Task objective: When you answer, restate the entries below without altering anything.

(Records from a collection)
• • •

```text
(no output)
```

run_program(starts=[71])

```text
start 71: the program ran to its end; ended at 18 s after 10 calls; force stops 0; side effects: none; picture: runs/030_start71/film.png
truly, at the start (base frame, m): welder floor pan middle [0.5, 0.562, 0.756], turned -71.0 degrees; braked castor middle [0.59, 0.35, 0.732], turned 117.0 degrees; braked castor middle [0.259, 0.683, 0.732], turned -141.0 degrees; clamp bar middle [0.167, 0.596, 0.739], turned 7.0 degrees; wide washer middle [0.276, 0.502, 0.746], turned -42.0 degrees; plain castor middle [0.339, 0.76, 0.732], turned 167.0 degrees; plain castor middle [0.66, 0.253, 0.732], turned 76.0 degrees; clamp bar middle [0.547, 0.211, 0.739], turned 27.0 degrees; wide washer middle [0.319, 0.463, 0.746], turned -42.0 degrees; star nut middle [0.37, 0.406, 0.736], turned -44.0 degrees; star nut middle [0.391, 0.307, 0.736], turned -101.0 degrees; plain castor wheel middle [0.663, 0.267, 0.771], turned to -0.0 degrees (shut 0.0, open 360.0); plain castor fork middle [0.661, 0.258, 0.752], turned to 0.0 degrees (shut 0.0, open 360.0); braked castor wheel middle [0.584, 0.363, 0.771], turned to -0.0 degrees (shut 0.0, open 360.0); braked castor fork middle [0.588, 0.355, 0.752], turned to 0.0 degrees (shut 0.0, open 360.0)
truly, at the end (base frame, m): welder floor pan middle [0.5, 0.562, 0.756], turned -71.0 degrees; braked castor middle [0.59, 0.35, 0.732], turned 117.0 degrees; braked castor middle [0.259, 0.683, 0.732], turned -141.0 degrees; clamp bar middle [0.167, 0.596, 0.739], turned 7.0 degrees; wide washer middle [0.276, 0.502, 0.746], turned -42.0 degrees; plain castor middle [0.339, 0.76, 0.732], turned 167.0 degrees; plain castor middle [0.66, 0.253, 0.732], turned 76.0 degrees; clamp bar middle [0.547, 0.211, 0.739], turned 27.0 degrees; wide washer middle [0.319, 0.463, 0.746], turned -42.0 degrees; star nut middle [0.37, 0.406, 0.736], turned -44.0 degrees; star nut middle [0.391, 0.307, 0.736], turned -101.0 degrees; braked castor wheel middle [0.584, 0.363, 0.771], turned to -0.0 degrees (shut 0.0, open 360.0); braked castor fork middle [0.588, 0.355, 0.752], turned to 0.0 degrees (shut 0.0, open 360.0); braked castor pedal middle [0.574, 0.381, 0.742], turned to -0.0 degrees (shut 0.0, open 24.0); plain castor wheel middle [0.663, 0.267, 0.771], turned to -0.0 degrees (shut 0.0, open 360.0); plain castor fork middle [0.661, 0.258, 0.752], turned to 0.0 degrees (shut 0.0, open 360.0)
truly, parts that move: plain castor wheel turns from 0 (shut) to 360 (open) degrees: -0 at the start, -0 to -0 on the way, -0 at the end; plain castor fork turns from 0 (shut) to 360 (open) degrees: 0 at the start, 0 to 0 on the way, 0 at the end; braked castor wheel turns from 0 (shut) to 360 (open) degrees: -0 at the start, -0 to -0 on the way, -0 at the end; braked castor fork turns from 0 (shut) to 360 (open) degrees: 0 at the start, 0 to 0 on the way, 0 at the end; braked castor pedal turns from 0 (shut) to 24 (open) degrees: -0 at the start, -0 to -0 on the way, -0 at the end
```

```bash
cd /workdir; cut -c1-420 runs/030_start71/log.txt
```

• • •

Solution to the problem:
```text
(no output)
```

run_program(starts=[71])

```text
start 71: the program ran to its end; ended at 18 s after 10 calls; force stops 0; side effects: none; picture: runs/030_start71/film.png
truly, at the start (base frame, m): welder floor pan middle [0.5, 0.562, 0.756], turned -71.0 degrees; braked castor middle [0.59, 0.35, 0.732], turned 117.0 degrees; braked castor middle [0.259, 0.683, 0.732], turned -141.0 degrees; clamp bar middle [0.167, 0.596, 0.739], turned 7.0 degrees; wide washer middle [0.276, 0.502, 0.746], turned -42.0 degrees; plain castor middle [0.339, 0.76, 0.732], turned 167.0 degrees; plain castor middle [0.66, 0.253, 0.732], turned 76.0 degrees; clamp bar middle [0.547, 0.211, 0.739], turned 27.0 degrees; wide washer middle [0.319, 0.463, 0.746], turned -42.0 degrees; star nut middle [0.37, 0.406, 0.736], turned -44.0 degrees; star nut middle [0.391, 0.307, 0.736], turned -101.0 degrees; plain castor wheel middle [0.663, 0.267, 0.771], turned to -0.0 degrees (shut 0.0, open 360.0); plain castor fork middle [0.661, 0.258, 0.752], turned to 0.0 degrees (shut 0.0, open 360.0); braked castor wheel middle [0.584, 0.363, 0.771], turned to -0.0 degrees (shut 0.0, open 360.0); braked castor fork middle [0.588, 0.355, 0.752], turned to 0.0 degrees (shut 0.0, open 360.0)
truly, at the end (base frame, m): welder floor pan middle [0.5, 0.562, 0.756], turned -71.0 degrees; braked castor middle [0.59, 0.35, 0.732], turned 117.0 degrees; braked castor middle [0.259, 0.683, 0.732], turned -141.0 degrees; clamp bar middle [0.167, 0.596, 0.739], turned 7.0 degrees; wide washer middle [0.276, 0.502, 0.746], turned -42.0 degrees; plain castor middle [0.339, 0.76, 0.732], turned 167.0 degrees; plain castor middle [0.66, 0.253, 0.732], turned 76.0 degrees; clamp bar middle [0.547, 0.211, 0.739], turned 27.0 degrees; wide washer middle [0.319, 0.463, 0.746], turned -42.0 degrees; star nut middle [0.37, 0.406, 0.736], turned -44.0 degrees; star nut middle [0.391, 0.307, 0.736], turned -101.0 degrees; braked castor wheel middle [0.584, 0.363, 0.771], turned to -0.0 degrees (shut 0.0, open 360.0); braked castor fork middle [0.588, 0.355, 0.752], turned to 0.0 degrees (shut 0.0, open 360.0); braked castor pedal middle [0.574, 0.381, 0.742], turned to -0.0 degrees (shut 0.0, open 24.0); plain castor wheel middle [0.663, 0.267, 0.771], turned to -0.0 degrees (shut 0.0, open 360.0); plain castor fork middle [0.661, 0.258, 0.752], turned to 0.0 degrees (shut 0.0, open 360.0)
truly, parts that move: plain castor wheel turns from 0 (shut) to 360 (open) degrees: -0 at the start, -0 to -0 on the way, -0 at the end; plain castor fork turns from 0 (shut) to 360 (open) degrees: 0 at the start, 0 to 0 on the way, 0 at the end; braked castor wheel turns from 0 (shut) to 360 (open) degrees: -0 at the start, -0 to -0 on the way, -0 at the end; braked castor fork turns from 0 (shut) to 360 (open) degrees: 0 at the start, 0 to 0 on the way, 0 at the end; braked castor pedal turns from 0 (shut) to 24 (open) degrees: -0 at the start, -0 to -0 on the way, -0 at the end
```

```bash
cd /workdir; cut -c1-420 runs/030_start71/log.txt
```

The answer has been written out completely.